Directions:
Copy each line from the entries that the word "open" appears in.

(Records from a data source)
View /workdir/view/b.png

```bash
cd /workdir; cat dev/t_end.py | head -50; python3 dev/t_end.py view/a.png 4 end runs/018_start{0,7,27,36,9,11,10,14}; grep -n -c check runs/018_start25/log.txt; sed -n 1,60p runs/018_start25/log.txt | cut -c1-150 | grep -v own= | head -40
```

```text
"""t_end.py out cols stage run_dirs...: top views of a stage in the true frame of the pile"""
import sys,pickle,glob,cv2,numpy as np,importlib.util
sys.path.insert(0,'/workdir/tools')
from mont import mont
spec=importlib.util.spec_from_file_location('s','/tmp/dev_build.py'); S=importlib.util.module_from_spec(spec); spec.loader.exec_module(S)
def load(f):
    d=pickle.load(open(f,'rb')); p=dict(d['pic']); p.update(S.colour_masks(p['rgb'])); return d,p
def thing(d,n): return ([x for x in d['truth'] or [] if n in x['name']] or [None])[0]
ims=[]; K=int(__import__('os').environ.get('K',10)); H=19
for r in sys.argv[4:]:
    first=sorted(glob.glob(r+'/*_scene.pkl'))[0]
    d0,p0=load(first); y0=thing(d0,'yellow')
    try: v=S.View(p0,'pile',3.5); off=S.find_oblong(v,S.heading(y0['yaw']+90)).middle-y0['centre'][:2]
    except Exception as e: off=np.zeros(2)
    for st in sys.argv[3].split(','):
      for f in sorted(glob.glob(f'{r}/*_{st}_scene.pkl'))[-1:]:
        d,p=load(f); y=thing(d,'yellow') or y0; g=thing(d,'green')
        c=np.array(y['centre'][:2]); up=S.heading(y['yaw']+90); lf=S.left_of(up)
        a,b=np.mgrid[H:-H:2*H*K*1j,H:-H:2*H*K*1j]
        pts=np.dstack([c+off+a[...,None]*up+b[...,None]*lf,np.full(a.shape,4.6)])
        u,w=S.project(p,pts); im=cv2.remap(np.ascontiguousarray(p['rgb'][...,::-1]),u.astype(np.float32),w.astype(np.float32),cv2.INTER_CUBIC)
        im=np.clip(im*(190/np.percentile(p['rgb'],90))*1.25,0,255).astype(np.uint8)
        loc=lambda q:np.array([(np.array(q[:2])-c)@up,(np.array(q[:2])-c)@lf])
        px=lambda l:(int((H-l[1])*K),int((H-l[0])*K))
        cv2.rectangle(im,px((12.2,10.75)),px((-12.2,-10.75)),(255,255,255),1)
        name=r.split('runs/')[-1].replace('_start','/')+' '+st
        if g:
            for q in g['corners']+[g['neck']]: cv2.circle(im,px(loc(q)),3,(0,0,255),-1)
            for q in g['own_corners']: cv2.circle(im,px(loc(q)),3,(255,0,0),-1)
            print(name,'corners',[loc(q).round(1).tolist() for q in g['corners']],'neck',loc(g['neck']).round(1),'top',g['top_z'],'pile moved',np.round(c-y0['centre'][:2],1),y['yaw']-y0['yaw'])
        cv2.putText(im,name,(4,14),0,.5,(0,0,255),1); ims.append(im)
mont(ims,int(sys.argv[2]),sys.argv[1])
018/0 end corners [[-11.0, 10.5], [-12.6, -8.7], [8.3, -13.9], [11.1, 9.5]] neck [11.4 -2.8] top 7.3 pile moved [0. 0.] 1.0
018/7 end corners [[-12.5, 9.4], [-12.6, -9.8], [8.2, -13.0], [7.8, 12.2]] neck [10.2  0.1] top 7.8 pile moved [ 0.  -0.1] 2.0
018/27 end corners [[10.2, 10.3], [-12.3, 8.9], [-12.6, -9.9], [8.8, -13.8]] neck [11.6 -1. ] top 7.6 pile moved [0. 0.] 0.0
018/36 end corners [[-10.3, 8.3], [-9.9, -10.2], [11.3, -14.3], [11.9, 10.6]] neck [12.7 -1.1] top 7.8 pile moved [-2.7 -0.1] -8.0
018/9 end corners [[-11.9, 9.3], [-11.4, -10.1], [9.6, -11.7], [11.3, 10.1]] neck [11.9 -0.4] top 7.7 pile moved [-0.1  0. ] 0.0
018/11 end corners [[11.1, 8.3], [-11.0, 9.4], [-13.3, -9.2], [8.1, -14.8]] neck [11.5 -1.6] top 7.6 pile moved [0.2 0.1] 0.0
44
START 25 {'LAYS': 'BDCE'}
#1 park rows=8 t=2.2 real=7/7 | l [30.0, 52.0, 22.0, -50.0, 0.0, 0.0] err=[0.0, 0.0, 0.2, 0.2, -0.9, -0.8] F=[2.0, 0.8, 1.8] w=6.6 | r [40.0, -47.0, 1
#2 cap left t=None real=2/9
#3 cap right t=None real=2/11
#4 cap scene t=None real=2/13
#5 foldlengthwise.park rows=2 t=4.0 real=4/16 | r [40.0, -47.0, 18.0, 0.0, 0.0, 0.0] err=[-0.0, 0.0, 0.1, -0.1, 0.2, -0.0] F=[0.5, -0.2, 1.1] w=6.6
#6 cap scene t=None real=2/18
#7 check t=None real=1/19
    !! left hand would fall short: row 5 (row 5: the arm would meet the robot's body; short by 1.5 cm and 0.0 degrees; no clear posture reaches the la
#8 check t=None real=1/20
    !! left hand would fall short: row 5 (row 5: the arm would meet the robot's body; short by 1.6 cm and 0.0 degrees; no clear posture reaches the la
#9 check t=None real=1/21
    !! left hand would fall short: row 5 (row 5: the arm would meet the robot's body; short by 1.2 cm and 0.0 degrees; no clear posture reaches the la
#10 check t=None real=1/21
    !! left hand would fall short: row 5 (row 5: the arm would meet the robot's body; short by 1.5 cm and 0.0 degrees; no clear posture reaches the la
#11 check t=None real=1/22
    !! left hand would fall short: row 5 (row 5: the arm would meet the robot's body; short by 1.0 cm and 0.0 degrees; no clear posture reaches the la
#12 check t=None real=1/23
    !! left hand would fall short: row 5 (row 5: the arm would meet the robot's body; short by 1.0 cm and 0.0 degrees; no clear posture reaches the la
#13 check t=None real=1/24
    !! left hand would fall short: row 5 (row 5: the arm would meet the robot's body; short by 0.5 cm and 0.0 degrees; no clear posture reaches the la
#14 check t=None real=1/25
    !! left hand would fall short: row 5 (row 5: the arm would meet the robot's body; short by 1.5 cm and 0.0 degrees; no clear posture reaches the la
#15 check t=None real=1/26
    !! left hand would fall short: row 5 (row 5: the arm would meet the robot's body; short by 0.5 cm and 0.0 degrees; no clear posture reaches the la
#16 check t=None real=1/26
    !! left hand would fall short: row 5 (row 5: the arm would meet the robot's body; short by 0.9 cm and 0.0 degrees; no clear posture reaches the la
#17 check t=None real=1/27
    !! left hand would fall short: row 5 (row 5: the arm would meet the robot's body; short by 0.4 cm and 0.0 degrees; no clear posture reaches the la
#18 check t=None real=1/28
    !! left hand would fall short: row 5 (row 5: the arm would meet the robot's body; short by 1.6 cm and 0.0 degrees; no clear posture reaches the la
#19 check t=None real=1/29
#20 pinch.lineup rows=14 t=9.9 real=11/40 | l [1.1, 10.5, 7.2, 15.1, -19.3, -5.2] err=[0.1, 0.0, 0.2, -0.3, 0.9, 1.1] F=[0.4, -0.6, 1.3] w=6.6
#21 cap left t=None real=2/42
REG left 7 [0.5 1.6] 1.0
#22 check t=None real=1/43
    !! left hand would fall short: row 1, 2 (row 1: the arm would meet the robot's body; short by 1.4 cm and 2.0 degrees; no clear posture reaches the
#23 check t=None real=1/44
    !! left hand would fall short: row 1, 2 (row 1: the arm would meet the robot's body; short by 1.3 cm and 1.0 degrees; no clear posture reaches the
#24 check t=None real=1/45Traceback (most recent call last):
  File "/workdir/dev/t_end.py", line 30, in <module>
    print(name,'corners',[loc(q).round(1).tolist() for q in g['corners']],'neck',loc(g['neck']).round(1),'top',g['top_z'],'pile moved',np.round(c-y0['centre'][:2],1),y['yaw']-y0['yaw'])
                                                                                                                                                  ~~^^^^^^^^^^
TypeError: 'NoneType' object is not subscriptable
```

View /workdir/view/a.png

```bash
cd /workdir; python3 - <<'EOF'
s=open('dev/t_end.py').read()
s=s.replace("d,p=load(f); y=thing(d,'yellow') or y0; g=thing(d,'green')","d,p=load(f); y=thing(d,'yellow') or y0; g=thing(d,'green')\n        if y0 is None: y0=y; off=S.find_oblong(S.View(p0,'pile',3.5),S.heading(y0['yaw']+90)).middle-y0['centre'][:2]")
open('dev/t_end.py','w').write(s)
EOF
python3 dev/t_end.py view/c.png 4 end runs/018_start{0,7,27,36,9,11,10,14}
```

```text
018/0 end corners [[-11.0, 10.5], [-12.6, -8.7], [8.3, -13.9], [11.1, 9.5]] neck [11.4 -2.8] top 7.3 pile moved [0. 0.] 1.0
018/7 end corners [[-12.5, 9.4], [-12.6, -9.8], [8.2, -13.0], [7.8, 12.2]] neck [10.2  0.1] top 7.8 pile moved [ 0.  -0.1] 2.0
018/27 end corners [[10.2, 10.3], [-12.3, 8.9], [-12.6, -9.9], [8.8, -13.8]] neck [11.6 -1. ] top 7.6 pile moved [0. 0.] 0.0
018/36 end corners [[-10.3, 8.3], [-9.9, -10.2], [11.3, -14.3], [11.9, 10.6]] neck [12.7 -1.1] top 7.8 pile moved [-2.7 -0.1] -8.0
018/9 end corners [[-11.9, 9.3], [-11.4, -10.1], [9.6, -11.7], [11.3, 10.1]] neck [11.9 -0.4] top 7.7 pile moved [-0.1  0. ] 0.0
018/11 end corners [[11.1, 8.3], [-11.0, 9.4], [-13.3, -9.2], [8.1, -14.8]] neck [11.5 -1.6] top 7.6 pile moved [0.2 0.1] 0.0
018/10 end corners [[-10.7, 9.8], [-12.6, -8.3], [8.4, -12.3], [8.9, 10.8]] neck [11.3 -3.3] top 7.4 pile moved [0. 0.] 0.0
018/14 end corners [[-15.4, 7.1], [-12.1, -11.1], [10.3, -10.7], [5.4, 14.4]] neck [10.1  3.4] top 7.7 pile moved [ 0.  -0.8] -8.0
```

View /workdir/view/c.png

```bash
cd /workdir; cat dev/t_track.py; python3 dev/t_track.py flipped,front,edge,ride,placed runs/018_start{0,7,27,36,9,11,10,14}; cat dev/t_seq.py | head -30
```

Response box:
    d=pickle.load(open(f,'rb')); p=dict(d['pic']); p.update(S.colour_masks(p['rgb'])); return d,p
s=open('dev/t_end.py').read()
open('dev/t_end.py','w').write(s)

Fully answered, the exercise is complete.